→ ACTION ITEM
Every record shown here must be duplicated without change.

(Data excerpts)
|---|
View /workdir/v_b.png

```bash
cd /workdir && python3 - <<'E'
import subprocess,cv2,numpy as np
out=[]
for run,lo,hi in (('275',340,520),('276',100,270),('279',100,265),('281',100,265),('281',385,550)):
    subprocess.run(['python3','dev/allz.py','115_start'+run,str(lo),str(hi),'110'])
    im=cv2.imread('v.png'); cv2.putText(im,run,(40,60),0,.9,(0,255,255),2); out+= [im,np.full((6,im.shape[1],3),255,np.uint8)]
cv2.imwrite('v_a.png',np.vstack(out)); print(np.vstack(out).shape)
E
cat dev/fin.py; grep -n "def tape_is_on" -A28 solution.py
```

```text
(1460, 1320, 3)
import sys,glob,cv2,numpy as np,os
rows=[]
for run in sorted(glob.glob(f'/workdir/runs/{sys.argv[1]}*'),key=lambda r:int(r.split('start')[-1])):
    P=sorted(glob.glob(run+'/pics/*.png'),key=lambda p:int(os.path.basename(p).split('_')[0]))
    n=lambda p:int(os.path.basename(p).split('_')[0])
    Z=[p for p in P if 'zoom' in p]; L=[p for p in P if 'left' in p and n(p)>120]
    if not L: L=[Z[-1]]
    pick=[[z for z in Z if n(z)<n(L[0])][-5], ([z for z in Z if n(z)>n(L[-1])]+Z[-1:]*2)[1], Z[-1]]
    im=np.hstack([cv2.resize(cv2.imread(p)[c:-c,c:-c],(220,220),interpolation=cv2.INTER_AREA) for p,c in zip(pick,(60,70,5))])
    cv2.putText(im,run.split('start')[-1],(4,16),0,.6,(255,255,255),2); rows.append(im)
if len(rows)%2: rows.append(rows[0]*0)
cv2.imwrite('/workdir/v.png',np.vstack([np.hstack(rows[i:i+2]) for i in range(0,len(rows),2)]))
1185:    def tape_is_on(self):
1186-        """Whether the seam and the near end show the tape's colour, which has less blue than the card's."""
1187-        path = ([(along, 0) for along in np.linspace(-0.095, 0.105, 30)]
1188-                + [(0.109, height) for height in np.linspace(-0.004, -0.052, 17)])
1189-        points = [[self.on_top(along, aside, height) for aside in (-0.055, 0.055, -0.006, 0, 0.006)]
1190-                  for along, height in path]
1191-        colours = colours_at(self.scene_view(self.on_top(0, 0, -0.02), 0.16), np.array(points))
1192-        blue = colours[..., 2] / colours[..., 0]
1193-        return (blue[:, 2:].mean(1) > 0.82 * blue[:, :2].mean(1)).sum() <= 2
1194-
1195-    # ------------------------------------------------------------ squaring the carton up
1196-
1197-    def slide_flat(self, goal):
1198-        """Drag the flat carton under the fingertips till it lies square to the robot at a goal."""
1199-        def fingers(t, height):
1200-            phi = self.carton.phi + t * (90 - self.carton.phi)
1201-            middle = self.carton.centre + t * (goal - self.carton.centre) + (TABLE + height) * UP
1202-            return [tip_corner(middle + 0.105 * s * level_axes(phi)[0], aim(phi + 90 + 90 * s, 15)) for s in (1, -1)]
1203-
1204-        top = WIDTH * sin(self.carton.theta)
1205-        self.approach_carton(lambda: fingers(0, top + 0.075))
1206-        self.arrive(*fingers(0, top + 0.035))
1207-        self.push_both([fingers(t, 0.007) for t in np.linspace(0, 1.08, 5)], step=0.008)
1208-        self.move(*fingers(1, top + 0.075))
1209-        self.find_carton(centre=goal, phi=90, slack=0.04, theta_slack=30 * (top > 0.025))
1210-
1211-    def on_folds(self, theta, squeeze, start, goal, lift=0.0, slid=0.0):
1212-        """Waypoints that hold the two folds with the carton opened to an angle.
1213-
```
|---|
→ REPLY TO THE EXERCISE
View /workdir/v_b.png

```bash
cd /workdir && python3 - <<'E'
import subprocess,cv2,numpy as np
out=[]
for run,lo,hi in (('275',340,520),('276',100,270),('279',100,265),('281',100,265),('281',385,550)):
    subprocess.run(['python3','dev/allz.py','115_start'+run,str(lo),str(hi),'110'])
    im=cv2.imread('v.png'); cv2.putText(im,run,(40,60),0,.9,(0,255,255),2); out+= [im,np.full((6,im.shape[1],3),255,np.uint8)]
cv2.imwrite('v_a.png',np.vstack(out)); print(np.vstack(out).shape)
E
cat dev/fin.py; grep -n "def tape_is_on" -A28 solution.py
```

```text
(1460, 1320, 3)
import sys,glob,cv2,numpy as np,os
rows=[]
for run in sorted(glob.glob(f'/workdir/runs/{sys.argv[1]}*'),key=lambda r:int(r.split('start')[-1])):
    P=sorted(glob.glob(run+'/pics/*.png'),key=lambda p:int(os.path.basename(p).split('_')[0]))
    n=lambda p:int(os.path.basename(p).split('_')[0])
    Z=[p for p in P if 'zoom' in p]; L=[p for p in P if 'left' in p and n(p)>120]
    if not L: L=[Z[-1]]
    pick=[[z for z in Z if n(z)<n(L[0])][-5], ([z for z in Z if n(z)>n(L[-1])]+Z[-1:]*2)[1], Z[-1]]
    im=np.hstack([cv2.resize(cv2.imread(p)[c:-c,c:-c],(220,220),interpolation=cv2.INTER_AREA) for p,c in zip(pick,(60,70,5))])
    cv2.putText(im,run.split('start')[-1],(4,16),0,.6,(255,255,255),2); rows.append(im)
if len(rows)%2: rows.append(rows[0]*0)
cv2.imwrite('/workdir/v.png',np.vstack([np.hstack(rows[i:i+2]) for i in range(0,len(rows),2)]))
1185:    def tape_is_on(self):
1186-        """Whether the seam and the near end show the tape's colour, which has less blue than the card's."""
1187-        path = ([(along, 0) for along in np.linspace(-0.095, 0.105, 30)]
1188-                + [(0.109, height) for height in np.linspace(-0.004, -0.052, 17)])
1189-        points = [[self.on_top(along, aside, height) for aside in (-0.055, 0.055, -0.006, 0, 0.006)]
1190-                  for along, height in path]
1191-        colours = colours_at(self.scene_view(self.on_top(0, 0, -0.02), 0.16), np.array(points))
1192-        blue = colours[..., 2] / colours[..., 0]
1193-        return (blue[:, 2:].mean(1) > 0.82 * blue[:, :2].mean(1)).sum() <= 2
1194-
1195-    # ------------------------------------------------------------ squaring the carton up
1196-
1197-    def slide_flat(self, goal):
1198-        """Drag the flat carton under the fingertips till it lies square to the robot at a goal."""
1199-        def fingers(t, height):
1200-            phi = self.carton.phi + t * (90 - self.carton.phi)
1201-            middle = self.carton.centre + t * (goal - self.carton.centre) + (TABLE + height) * UP
1202-            return [tip_corner(middle + 0.105 * s * level_axes(phi)[0], aim(phi + 90 + 90 * s, 15)) for s in (1, -1)]
1203-
1204-        top = WIDTH * sin(self.carton.theta)
1205-        self.approach_carton(lambda: fingers(0, top + 0.075))
1206-        self.arrive(*fingers(0, top + 0.035))
1207-        self.push_both([fingers(t, 0.007) for t in np.linspace(0, 1.08, 5)], step=0.008)
1208-        self.move(*fingers(1, top + 0.075))
1209-        self.find_carton(centre=goal, phi=90, slack=0.04, theta_slack=30 * (top > 0.025))
1210-
1211-    def on_folds(self, theta, squeeze, start, goal, lift=0.0, slid=0.0):
1212-        """Waypoints that hold the two folds with the carton opened to an angle.
1213-
```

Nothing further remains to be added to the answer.